Traffic Sign Recognition With Speed Control (UniTrain)
Attentive observation facilitates anticipatory driving. Today this applies as much to the vehicle as to the driver. Modern vehicles thus control their speed by recognizing traffic signs themselves by means of cameras. The UniTrain system lets you bring a camera to the student's workstation that records the area in front of the vehicle. The system includes different traffic signs as well as software for monitoring the data on the PC. The e-learning module guides the trainees through the detailed process of putting a traffic sign recognition system complete with speed control into operation. The learners investigate the process of integrating the camera into the system as a whole, get to know the limitations of the system and conduct various practical tasks. And, of course, the system also provides them with the necessary diagnostic skills.
Gesture Control and Capacitive Touchscreens (UniTrain)

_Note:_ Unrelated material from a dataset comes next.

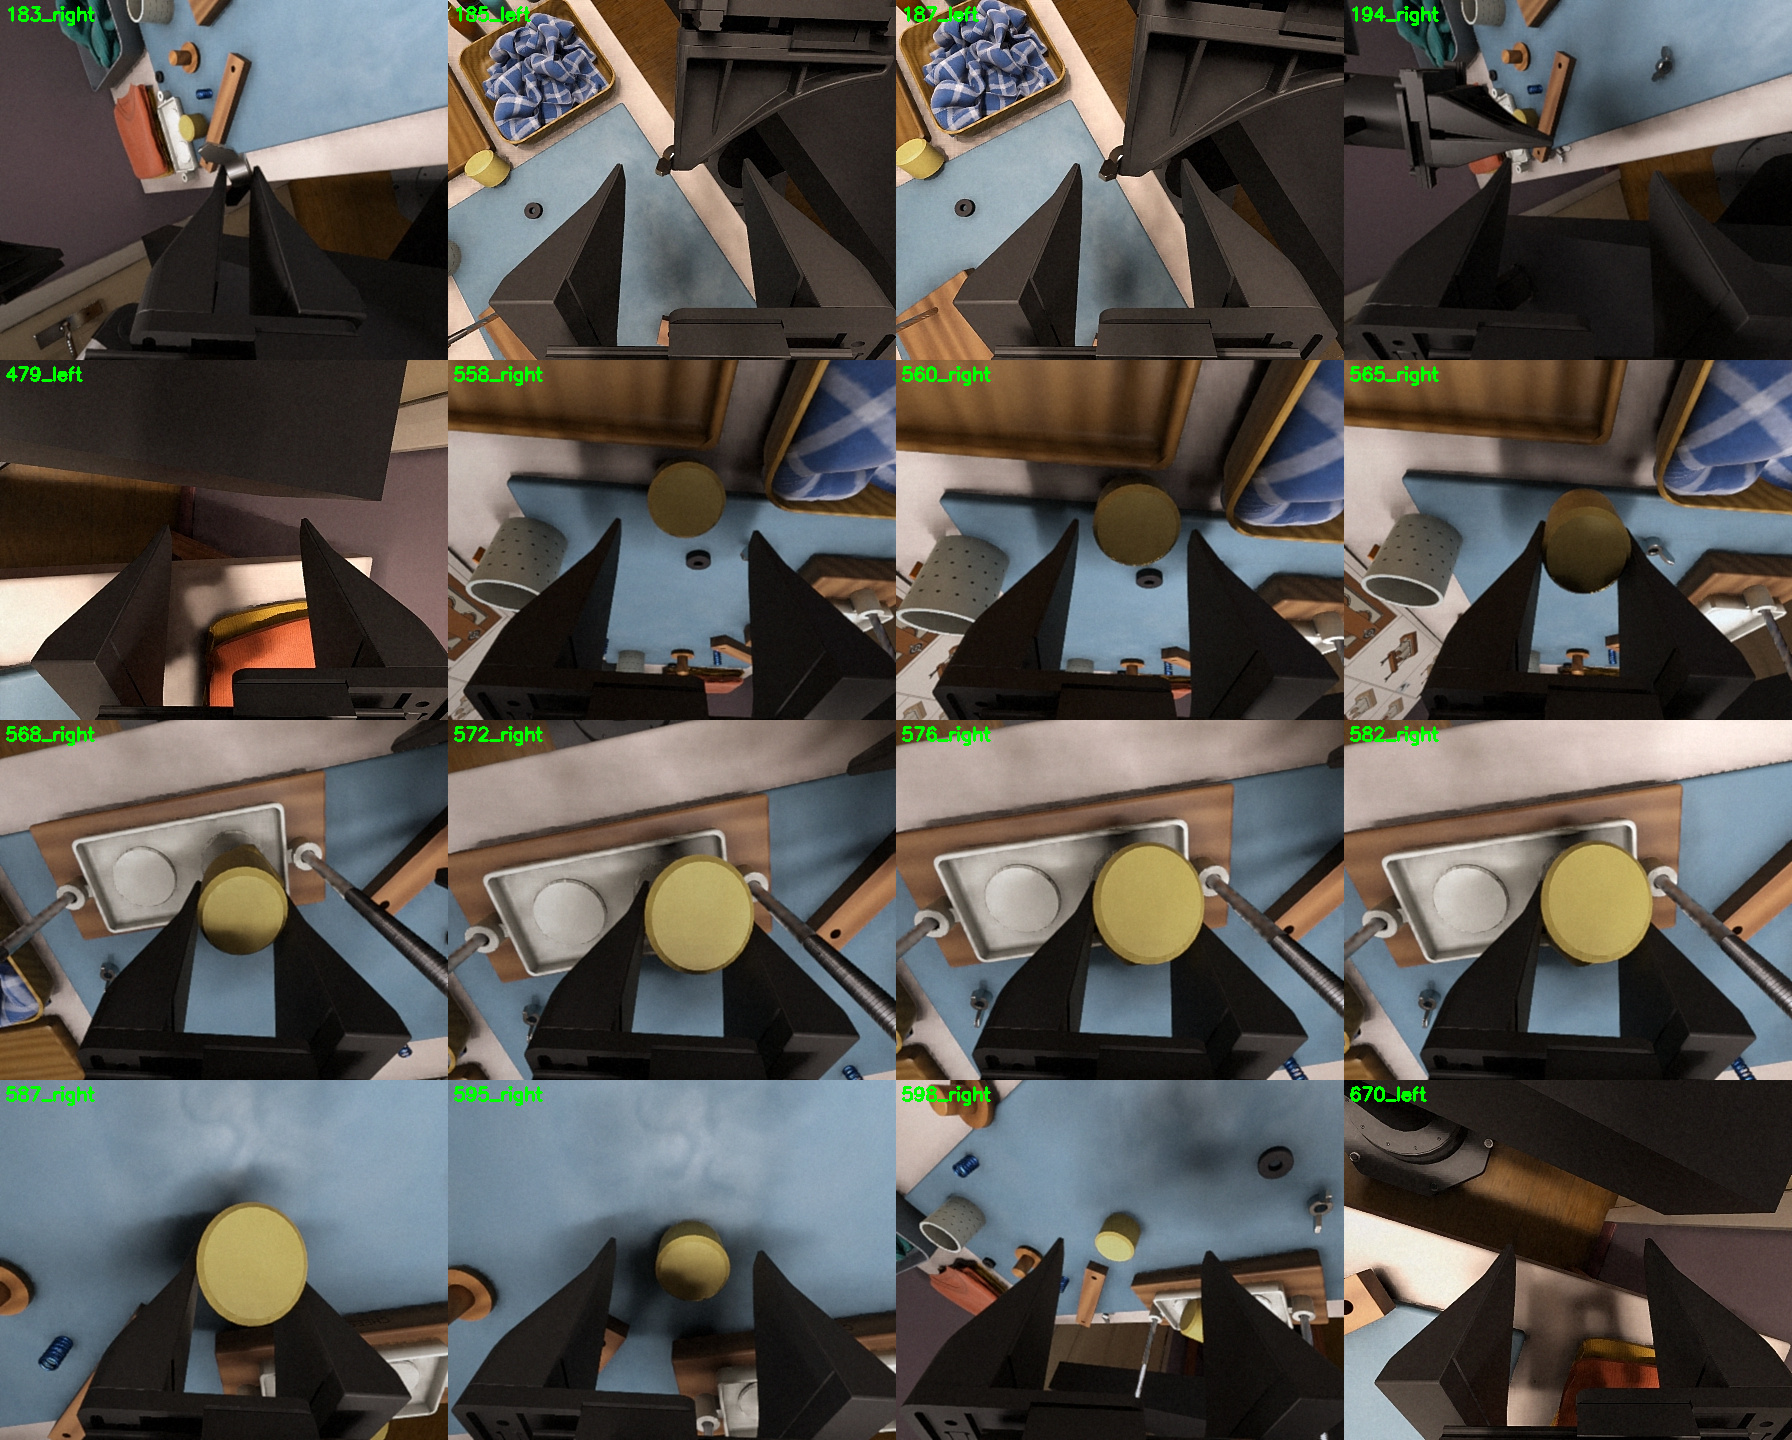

Vehicle operation, too, has a major influence on how well we cope with the ddriving task. In their search for the simplest possible intuitive operating controls, car manufacturers are increasingly relying on alternative methods of entering commands. Instead of haptically actuated switches and control knobs, modern vehicles are increasingly equipped with on-board touchscreens and voice control systems. The latest trend is gesture control. These are systems that respond without having to touch anything. Thus, for example, the tailgate can be opened with a foot movement. For modern automotive mechatronics technicians, diagnostic skills are essential for such operating concepts. UniTrain allows trainees and students to learn how capacitive sensors work and what their differences are in terms of operation. Another important aspect is getting to know the integrated gesture control system through practical experiments. In numerous diagnostic assignments, the trainees develop a diagnostic strategy independently and isolate the malfunction.
Electronic Stability Program – ESP (UniTrain)
Modern braking systems have long been an essential part of our vehicles. The use of electronic aids such as ABS, TCS and ESP has significantly improved road safety by keeping the vehicle stable within the physical limits. The individual systems build on each other and use some of the same sensor signals. The UniTrain system lets trainees and students get to know the different systems' mode of operation and control processes. The training system makes the rapid processes visible to the human eye. Trainees and students can explore all the relevant driving situations in a practical manner by varying simulation parameters such as surface conditions, steering angle or braking force. The integrated fault simulator and various knowledge tests provide them with important diagnostic skills.
Calibration on a Training Vehicle: The Link to Real Vehicles
In practice, calibrating driver assistance systems is the most important task in terms of diagnostics and repair in this area. The digitally connected LN training vehicles - equipped with front camera systems and radar where required - allow the trainees and students to apply the knowledge they acquired in the basic course. The equipment needed for this consists of a calibration system for camera and radar, the relevant diagnostics tester and other accessories.